Survival__ Structuring Prosperity for Yourself and the Nation - Charles George Smith [21]
Lastly, the mind is remarkably easy to hijack via emotional reward receptors. Former FDA head David Kessler recently described how the food industry designs its products to activate these reward centers with faux-foods loaded with sugar, fat and salt (from his book The End of Overeating: Taking Control of the Insatiable American Appetite):
"They aren't selling just any commodity. They've designed highly stimulating products, and consumers come back for more. Nothing sells as much as something that stimulates the rewards-circuitry of the brain. It's all about selling product."
Unfortunately, humans are prone to a formidably long and varied List of cognitive biases. Those tasked with manipulating public opinion for political or financial gain are of course well versed in these biases, which I would characterize as cognitive traps, and highly attuned to the most productive times and places to deploy them.

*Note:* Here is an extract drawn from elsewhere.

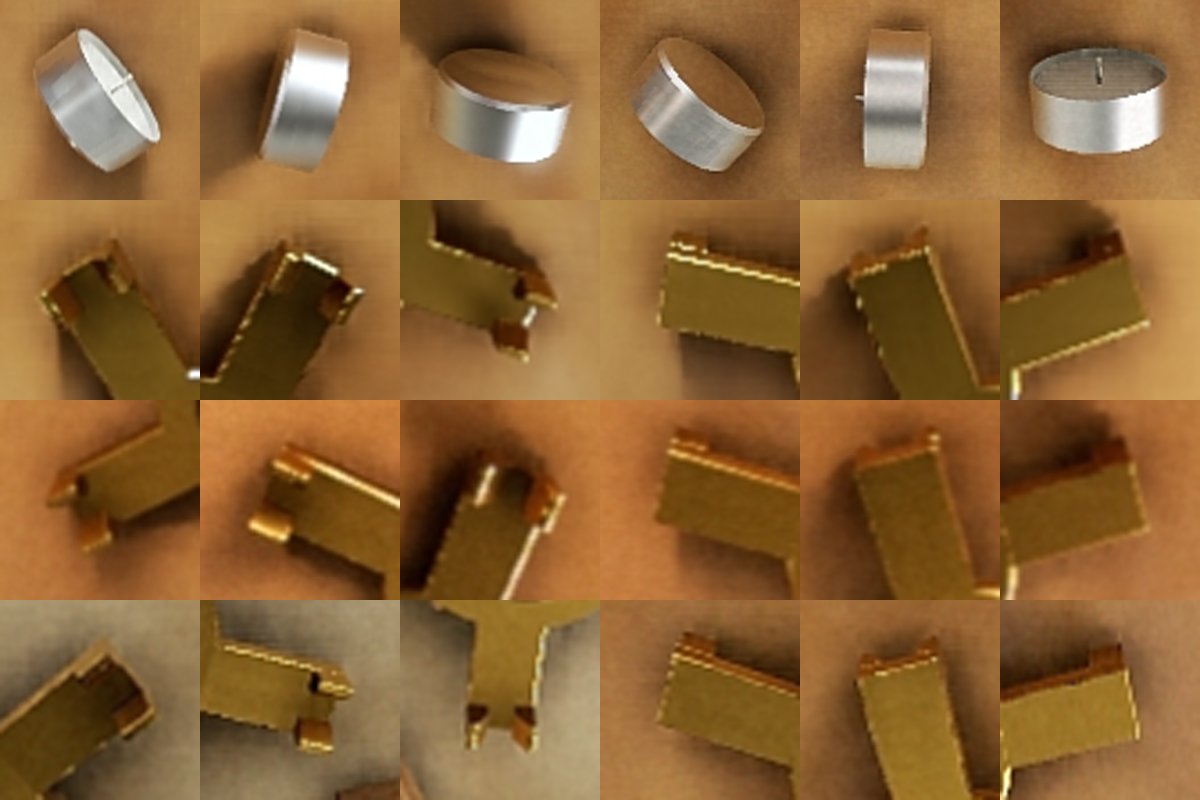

Despite the many traps in our default modes of thinking and our pernicious tropism toward short-term contexts, when we have no choice left then we are capable of making short-term sacrifices to further long-term gains. This is the response we need to foster to survive the Great Transformation just ahead.
Context Two: Cycles and Patterns of History
While every era of crisis is unique, authors such as David Fischer (The Great Wave: Price Revolutions and the Rhythm of History), Jared Diamond ( Collapse: How Societies Choose to Fail or Succeed ) and Joseph Tainter ( The Collapse of Complex Societies) have carefully researched how cycles of price, conflict and resource depletion tend to repeat as human populations rise beyond the carrying capacity of their environment.
I address these cycles in Food Shortages, Rising Prices, Stagnant Wages:
Welcome to the 13th Century (reprinted in a later chapter).
As we seek to understand long-wave cycles, we must also recognize that the crises of our era are unique even as they are manifesting within historical cycles.
A number of recent books have described the unique set of challenges we face: for instance The Long Emergency: Surviving the End of Oil, Climate Change, and Other Converging Catastrophes of the Twenty-First Century by James Howard Kunstler and Financial Armageddon: Protecting Your Future from Four Impending Catastrophes by Michael Panzner. Other books have addressed critical environmental, energy and demographic issues: The Future of Life, Beyond Oil: The View from Hubbert's Peak, Fewer: How the New Demography of Depopulation Will Shape Our Future, The Coming Generational Storm: What You Need to Know about America's Economic Future, The Rhythm of War and The Fourth Turning.
Given this wealth of material, I hesitate to even attempt a short summary of all the interwoven structural challenges of our era. But the key context is this: financial and resource crises are not new; they are recurring features of human civilization. But many aspects of our era's crises are unique in all of human history: never before have we faced depletion of fossil fuels and the population pressures of over 6.5 billion humans to feed, house, clothe, transport, heal and care for in their old age. Never before have we as a species been so dependent on fragile supply chains and fast-depleting global resources.
Consider the overfishing of the world's oceans; what once seemed inexhaustible—the supply of fish—is now heading to near-zero.
Ironically, this cyclical nature of crisis lends itself to complacency: if we managed to get through those crises, then we can do it again, the power of human innovation will save us, etc. Unfortunately, there have been many times when the human populace did not "get through" the crisis; populations collapsed to mere shadows of their levels reached in the years of rising abundance.